I’ve watched capital markets over my careers and I’ve seen sentiment swing extremely from time to time. In July, financial institutions were aggressively looking for risk. They were too comfortable with it perhaps. Now sentiment has swung back hard to risk adversity. But the institutions are adapting. They are raising capital. I have great confidence in our markets.

My big focus here is to aggressively encourage any big financial institution that may need capital or think they many need capital to go out and raise it because it’s available today.

Because if they don’t have enough capital, then they shrink their balance sheet and they restrain lending, which is vital to keeping our economy healthy and growing

Q: Many Americans are dismayed by how far the dollar has fallen. Should we be worried?

A: As Treasury secretary, I’ve always been very clear that a strong dollar is very much in our nation’s interest. We have a strong dollar policy. Our economy, like any other, has its ups and downs. It’s structurally sound.

The long-term fundamentals are healthy. The risks are to the downside right now, but the long-term fundamentals are healthy. And I have confidence that the long-term fundamentals will be reflected in our currency markets.

Q: Do you think the administration’s initiatives are sufficient to deal with the housing crisis or do you think there’s some merit in Federal Reserve Chairman Ben Bernanke’s position that lenders should be encouraged to recognize principal losses?

A: I don’t believe Chairman Bernanke and I have a different position. We both believe that our policies should reach out to homeowners that want to stay in their home and are able to afford to do so and to reach out to them through the industry to make modifications, do refinancings, is a very good program. We know foreclosures are expensive and they hurt homeowners and communities and the economy.

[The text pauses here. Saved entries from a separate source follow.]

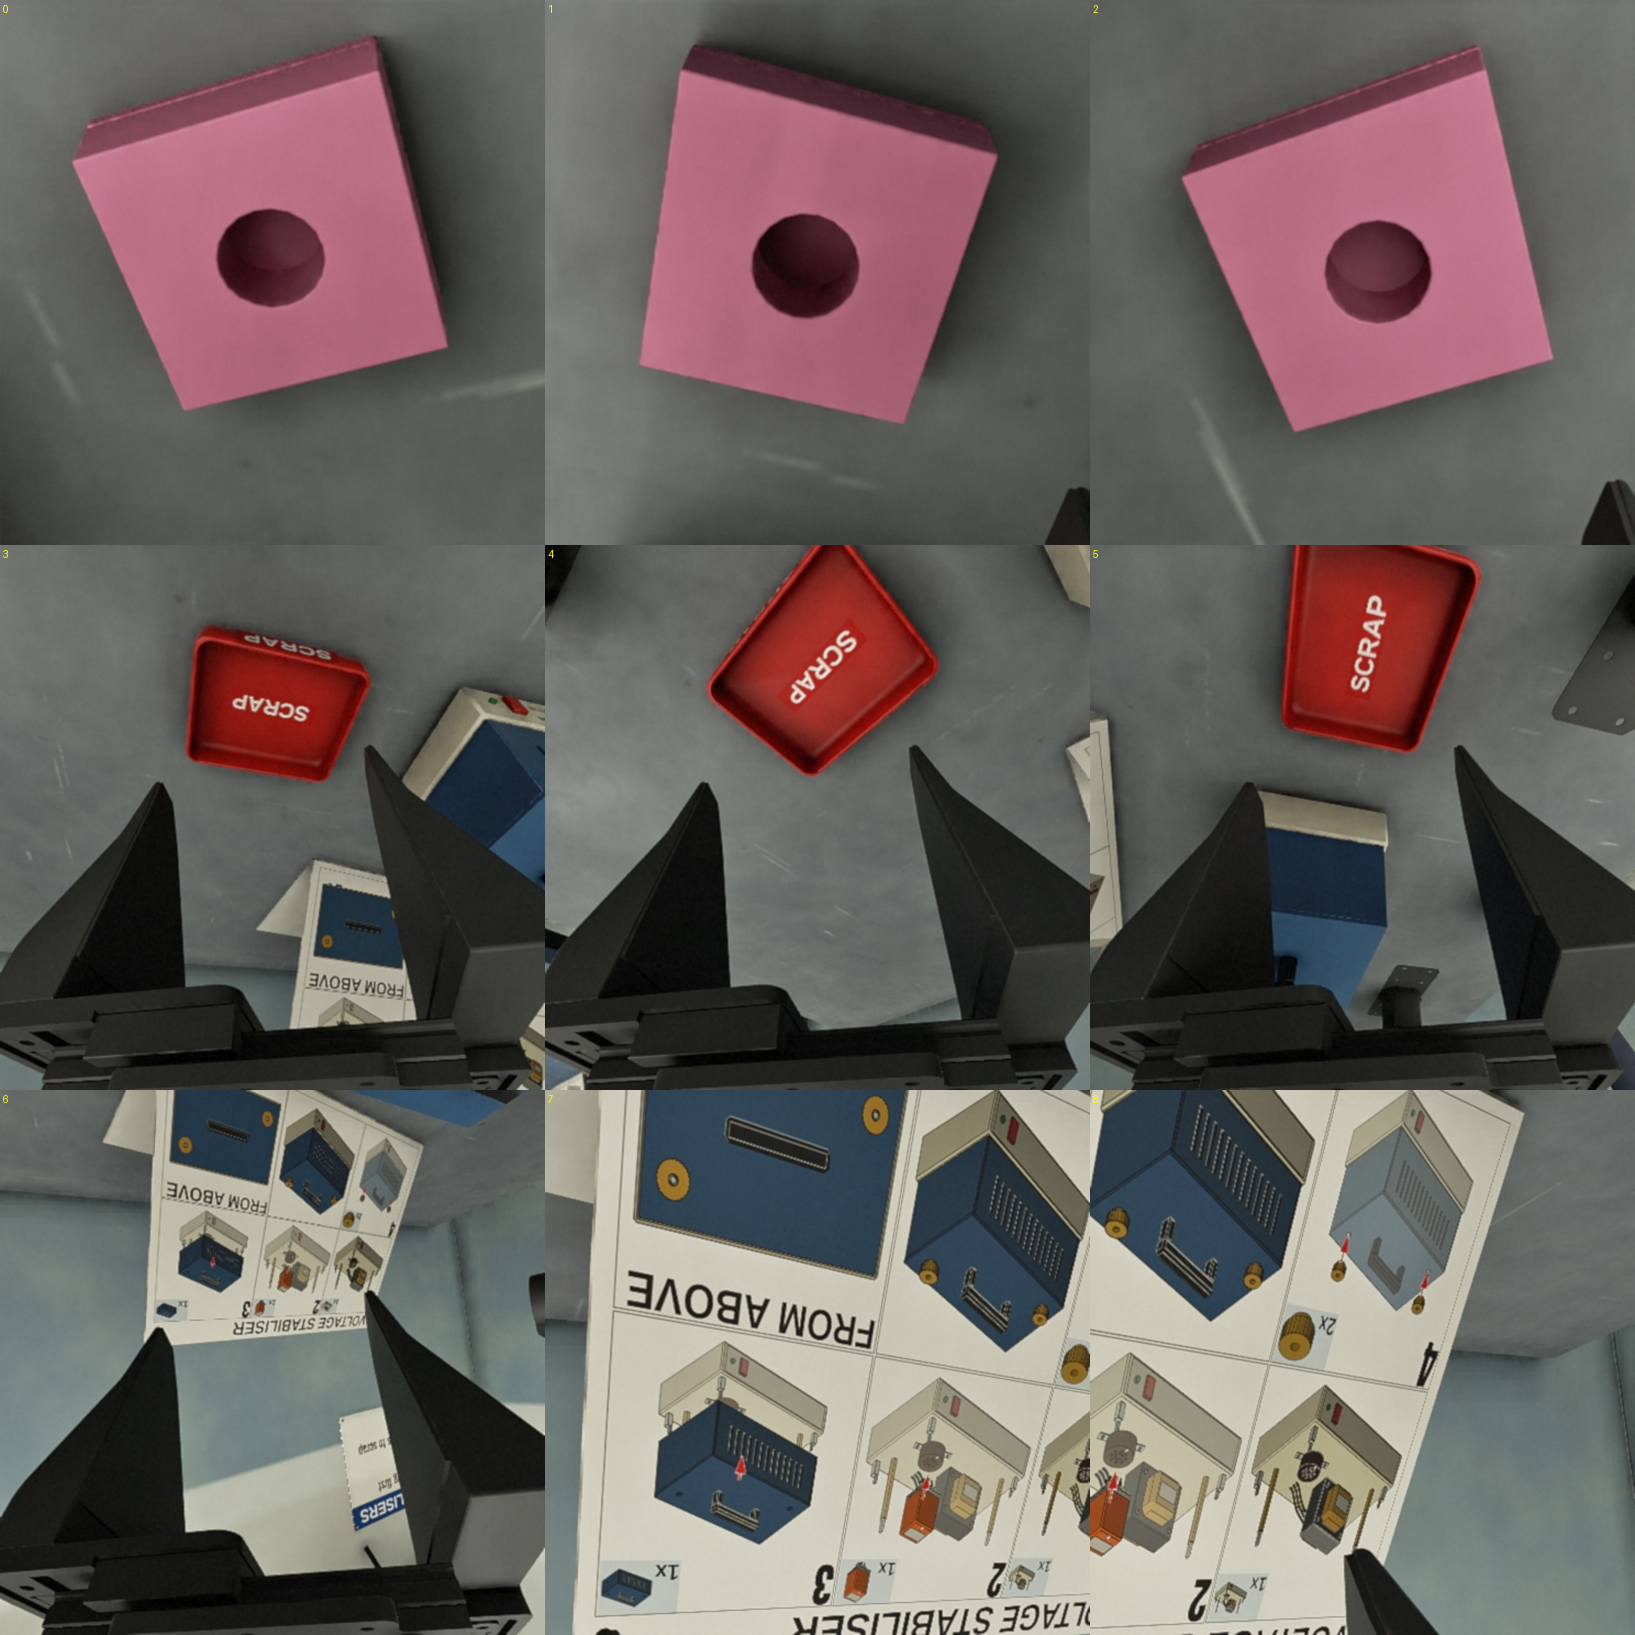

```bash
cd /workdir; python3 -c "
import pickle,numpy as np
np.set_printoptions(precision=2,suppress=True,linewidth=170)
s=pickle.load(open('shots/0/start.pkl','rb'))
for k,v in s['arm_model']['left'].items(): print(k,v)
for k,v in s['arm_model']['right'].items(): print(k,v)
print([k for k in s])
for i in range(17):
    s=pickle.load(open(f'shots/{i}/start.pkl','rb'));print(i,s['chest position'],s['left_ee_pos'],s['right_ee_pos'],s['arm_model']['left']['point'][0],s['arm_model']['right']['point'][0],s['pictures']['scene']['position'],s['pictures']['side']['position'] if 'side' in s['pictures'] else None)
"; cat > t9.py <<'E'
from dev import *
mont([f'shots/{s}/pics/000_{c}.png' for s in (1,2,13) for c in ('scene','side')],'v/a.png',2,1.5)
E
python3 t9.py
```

Clearly, writing down principal on a loan is one of the tools that financial institutions have. They can address the problem by writing down principal on the loan, they can address the problem by reducing interest rates. They can do it through other forms of modification of the loans when they make sense. That’s the program we are supporting very aggressively. We have this industry alliance to get out to all homeowners that may have a problem, but particularly those who have subprime adjustable-rate mortgages.

Q: What about people who are underwater?

A: There’s been a lot of discussion about homeowners who have zero or negative equity. The way I’ve looked at that is, if you are a homeowner and you can afford to make your mortgage payment, you should be honoring that mortgage payment. If you say, “I don’t want to honor that payment, and I’m going to leave unless someone else takes my losses,” I don’t think the government should be taking those losses any more than the government should be bailing out any investor who has a loss. In many instances, people who are walking away are speculators who put little or no money down.

Q: What do you say to the growing number of our readers who tell us they can’t make ends meet? To what extent do our public officials bear responsibility for the situation?

A: First of all I want to say that I empathize with your readers. There are many people working hard and struggling to make ends meet. There’s no doubt that high energy prices today are a headwind. That food prices are an issue. That we have the housing correction. That our economy is slowing down. That’s why a huge part of my focus and the president’s focus is to do things that will make a difference.

Growth in this country was almost 5 percent in the third quarter. But when we saw the economy slowing down, we moved very, very quickly to work with Congress on the economic stimulus package. I’m going to be working very diligently with the Internal Revenue Service to get those payments out to your readers beginning May 2.

When we’ve had excesses like we’ve seen in a number of markets and unsustainable home price increases, a correction is unfortunately inevitable and it’s necessary.